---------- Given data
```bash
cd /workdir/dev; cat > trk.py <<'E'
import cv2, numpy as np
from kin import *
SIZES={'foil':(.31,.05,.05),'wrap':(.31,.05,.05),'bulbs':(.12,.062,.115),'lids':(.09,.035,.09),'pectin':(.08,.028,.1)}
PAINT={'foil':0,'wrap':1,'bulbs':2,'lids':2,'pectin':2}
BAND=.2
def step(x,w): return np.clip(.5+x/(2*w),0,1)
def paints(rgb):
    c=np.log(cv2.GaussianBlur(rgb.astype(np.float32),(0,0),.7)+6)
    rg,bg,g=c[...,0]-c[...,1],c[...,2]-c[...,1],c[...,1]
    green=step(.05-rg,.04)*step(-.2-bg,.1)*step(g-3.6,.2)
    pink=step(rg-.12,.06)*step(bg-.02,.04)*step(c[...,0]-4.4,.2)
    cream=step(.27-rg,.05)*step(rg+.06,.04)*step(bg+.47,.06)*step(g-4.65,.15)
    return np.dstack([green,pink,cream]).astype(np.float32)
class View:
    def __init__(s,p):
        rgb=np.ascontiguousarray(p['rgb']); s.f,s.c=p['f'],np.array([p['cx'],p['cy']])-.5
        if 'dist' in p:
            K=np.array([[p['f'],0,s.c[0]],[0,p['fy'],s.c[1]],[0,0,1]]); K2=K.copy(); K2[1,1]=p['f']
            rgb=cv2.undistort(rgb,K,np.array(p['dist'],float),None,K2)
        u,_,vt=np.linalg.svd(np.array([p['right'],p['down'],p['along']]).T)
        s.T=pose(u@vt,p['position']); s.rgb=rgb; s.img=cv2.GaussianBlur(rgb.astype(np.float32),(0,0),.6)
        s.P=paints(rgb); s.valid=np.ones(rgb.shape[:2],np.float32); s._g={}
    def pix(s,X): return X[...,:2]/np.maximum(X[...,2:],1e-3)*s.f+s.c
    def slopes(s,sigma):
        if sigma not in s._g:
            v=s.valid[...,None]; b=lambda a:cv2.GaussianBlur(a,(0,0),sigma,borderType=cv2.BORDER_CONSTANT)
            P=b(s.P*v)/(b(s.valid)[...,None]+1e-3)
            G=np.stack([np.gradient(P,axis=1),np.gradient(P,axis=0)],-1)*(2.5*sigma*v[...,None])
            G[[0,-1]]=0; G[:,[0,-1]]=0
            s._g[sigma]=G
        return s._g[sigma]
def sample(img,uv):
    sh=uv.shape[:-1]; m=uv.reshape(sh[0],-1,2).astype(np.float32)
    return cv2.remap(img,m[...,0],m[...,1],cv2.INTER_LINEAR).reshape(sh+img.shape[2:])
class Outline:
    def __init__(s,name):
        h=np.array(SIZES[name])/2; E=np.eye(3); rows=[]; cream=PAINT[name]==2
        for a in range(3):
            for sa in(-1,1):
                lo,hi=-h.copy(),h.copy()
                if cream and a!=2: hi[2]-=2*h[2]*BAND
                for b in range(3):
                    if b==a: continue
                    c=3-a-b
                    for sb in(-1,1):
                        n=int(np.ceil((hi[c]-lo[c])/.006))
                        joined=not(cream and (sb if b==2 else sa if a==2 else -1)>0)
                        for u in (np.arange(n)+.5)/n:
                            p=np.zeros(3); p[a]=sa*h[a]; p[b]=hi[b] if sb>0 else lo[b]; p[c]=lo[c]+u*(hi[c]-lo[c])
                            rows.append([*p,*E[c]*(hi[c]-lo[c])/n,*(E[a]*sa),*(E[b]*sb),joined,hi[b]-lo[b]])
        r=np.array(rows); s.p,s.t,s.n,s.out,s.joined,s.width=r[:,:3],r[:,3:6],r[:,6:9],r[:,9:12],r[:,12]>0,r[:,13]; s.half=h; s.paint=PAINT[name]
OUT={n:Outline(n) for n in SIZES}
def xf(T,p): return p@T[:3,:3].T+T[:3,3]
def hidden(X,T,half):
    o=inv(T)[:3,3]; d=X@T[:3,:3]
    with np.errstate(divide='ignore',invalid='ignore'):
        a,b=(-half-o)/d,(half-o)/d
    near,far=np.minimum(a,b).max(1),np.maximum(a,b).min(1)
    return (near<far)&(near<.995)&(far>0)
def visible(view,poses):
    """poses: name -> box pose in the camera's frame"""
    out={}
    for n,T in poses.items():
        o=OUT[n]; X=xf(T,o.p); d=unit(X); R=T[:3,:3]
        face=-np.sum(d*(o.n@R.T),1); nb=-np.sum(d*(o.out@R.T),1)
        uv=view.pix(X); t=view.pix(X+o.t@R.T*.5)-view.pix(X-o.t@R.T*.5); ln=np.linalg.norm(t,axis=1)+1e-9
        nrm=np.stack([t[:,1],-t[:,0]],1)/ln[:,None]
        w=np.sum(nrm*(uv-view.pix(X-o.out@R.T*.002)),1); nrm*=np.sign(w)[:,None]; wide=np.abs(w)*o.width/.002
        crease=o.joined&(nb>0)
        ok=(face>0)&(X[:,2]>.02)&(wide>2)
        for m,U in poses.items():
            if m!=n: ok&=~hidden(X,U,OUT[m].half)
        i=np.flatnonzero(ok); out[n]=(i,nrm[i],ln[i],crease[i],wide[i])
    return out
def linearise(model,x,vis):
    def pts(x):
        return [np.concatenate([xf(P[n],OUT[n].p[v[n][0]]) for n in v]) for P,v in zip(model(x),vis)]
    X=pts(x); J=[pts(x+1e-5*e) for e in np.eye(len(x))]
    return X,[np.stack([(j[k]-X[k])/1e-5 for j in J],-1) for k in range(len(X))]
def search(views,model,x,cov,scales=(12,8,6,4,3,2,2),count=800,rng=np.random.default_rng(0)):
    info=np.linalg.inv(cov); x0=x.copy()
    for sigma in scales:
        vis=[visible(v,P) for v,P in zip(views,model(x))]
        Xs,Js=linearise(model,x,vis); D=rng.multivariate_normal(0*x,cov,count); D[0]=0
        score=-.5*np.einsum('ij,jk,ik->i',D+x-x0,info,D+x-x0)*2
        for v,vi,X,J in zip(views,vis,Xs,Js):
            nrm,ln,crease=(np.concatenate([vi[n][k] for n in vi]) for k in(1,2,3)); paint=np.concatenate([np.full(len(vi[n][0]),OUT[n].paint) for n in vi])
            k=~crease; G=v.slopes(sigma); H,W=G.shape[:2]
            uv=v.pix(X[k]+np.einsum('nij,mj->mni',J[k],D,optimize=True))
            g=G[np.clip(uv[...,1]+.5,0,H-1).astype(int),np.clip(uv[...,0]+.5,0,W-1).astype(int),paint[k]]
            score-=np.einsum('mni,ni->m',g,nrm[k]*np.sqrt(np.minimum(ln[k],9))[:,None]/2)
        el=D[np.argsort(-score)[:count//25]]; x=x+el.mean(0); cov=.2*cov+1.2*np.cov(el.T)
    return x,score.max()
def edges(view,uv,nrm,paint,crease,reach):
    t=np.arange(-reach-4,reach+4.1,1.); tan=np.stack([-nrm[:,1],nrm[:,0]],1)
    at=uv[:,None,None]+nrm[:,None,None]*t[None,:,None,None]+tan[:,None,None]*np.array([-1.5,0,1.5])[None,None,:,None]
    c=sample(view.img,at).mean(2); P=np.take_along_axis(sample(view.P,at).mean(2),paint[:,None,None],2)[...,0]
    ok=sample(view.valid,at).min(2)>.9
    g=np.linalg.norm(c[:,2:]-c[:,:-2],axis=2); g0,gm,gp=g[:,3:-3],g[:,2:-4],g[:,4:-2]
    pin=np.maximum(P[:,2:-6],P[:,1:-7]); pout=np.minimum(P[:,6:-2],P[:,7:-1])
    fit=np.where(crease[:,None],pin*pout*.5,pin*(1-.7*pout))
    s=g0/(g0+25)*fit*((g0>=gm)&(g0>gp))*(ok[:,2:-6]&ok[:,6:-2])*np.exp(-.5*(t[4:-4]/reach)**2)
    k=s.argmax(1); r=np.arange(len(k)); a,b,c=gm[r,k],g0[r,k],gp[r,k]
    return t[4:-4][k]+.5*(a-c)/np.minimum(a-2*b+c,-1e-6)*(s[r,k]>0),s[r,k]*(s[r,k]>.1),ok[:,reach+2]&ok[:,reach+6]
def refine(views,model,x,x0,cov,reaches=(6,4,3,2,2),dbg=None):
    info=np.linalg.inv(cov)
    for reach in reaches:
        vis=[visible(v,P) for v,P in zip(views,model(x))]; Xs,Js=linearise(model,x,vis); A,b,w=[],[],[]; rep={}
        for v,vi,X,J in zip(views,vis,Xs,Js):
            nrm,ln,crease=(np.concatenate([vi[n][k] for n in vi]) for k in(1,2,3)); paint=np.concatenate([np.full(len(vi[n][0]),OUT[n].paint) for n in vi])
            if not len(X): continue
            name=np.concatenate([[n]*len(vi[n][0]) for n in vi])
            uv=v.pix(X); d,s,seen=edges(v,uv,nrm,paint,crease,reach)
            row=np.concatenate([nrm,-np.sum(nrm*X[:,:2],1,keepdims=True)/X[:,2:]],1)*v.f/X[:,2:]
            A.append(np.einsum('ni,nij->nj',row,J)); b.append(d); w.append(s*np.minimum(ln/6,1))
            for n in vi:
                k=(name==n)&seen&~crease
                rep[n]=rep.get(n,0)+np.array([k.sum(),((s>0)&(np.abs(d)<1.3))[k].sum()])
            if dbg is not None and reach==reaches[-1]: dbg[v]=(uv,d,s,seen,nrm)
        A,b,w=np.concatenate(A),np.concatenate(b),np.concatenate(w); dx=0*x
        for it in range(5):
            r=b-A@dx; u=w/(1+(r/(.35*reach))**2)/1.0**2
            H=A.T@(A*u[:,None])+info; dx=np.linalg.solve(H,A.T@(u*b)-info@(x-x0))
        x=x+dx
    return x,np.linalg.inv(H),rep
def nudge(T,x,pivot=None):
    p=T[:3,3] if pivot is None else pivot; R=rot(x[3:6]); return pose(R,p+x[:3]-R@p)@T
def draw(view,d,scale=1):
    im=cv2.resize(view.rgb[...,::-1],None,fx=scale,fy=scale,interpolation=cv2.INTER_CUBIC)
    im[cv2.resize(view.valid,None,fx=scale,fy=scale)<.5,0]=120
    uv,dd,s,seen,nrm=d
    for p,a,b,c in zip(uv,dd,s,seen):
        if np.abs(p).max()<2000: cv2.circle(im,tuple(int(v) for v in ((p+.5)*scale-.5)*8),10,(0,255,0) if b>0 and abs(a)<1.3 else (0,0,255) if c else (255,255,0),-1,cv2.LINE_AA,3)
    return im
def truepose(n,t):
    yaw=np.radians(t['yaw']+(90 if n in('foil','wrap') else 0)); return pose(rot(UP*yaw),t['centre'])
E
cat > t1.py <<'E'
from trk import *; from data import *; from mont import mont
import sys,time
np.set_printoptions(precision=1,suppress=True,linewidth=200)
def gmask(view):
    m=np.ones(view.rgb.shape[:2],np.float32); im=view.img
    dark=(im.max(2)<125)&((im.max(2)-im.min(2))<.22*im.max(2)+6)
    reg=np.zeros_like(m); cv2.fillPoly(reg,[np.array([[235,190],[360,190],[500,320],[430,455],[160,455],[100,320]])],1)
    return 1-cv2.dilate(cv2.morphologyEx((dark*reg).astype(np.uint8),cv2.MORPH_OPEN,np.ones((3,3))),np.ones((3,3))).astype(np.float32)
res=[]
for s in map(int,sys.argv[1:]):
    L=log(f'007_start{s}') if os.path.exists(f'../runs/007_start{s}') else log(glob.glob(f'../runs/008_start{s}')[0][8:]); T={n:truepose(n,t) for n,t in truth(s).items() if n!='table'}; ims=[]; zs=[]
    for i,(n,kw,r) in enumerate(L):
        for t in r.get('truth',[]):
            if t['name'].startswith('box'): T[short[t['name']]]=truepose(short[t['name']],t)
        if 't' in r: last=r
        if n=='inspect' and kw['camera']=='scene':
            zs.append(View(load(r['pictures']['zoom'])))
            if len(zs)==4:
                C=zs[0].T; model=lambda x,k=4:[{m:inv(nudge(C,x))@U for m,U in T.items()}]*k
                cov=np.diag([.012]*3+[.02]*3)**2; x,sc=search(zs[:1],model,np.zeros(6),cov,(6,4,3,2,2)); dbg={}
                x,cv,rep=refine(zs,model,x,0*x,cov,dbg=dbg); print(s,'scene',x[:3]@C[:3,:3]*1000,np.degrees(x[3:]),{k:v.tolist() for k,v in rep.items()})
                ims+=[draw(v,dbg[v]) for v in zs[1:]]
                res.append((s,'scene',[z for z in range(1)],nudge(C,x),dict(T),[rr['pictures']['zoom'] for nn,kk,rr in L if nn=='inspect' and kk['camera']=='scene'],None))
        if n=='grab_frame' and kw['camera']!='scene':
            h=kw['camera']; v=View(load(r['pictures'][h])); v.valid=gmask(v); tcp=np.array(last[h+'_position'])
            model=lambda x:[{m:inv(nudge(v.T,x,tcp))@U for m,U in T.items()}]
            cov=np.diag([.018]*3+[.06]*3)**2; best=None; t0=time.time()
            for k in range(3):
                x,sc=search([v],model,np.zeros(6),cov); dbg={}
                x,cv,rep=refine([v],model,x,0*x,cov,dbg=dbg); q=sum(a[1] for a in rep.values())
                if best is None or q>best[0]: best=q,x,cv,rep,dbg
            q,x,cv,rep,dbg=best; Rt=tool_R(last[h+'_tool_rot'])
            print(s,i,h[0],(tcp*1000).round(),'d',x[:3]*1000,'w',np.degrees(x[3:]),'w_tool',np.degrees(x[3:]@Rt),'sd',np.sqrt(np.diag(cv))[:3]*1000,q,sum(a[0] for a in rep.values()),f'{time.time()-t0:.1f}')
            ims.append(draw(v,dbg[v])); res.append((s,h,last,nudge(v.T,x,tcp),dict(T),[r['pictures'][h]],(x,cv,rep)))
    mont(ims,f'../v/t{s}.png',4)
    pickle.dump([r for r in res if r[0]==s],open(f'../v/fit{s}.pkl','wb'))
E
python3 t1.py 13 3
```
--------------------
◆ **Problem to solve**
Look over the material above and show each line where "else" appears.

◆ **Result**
                        joined=not(cream and (sb if b==2 else sa if a==2 else -1)>0)
                            p=np.zeros(3); p[a]=sa*h[a]; p[b]=hi[b] if sb>0 else lo[b]; p[c]=lo[c]+u*(hi[c]-lo[c])
    p=T[:3,3] if pivot is None else pivot; R=rot(x[3:6]); return pose(R,p+x[:3]-R@p)@T
        if np.abs(p).max()<2000: cv2.circle(im,tuple(int(v) for v in ((p+.5)*scale-.5)*8),10,(0,255,0) if b>0 and abs(a)<1.3 else (0,0,255) if c else (255,255,0),-1,cv2.LINE_AA,3)
    yaw=np.radians(t['yaw']+(90 if n in('foil','wrap') else 0)); return pose(rot(UP*yaw),t['centre'])
    L=log(f'007_start{s}') if os.path.exists(f'../runs/007_start{s}') else log(glob.glob(f'../runs/008_start{s}')[0][8:]); T={n:truepose(n,t) for n,t in truth(s).items() if n!='table'}; ims=[]; zs=[]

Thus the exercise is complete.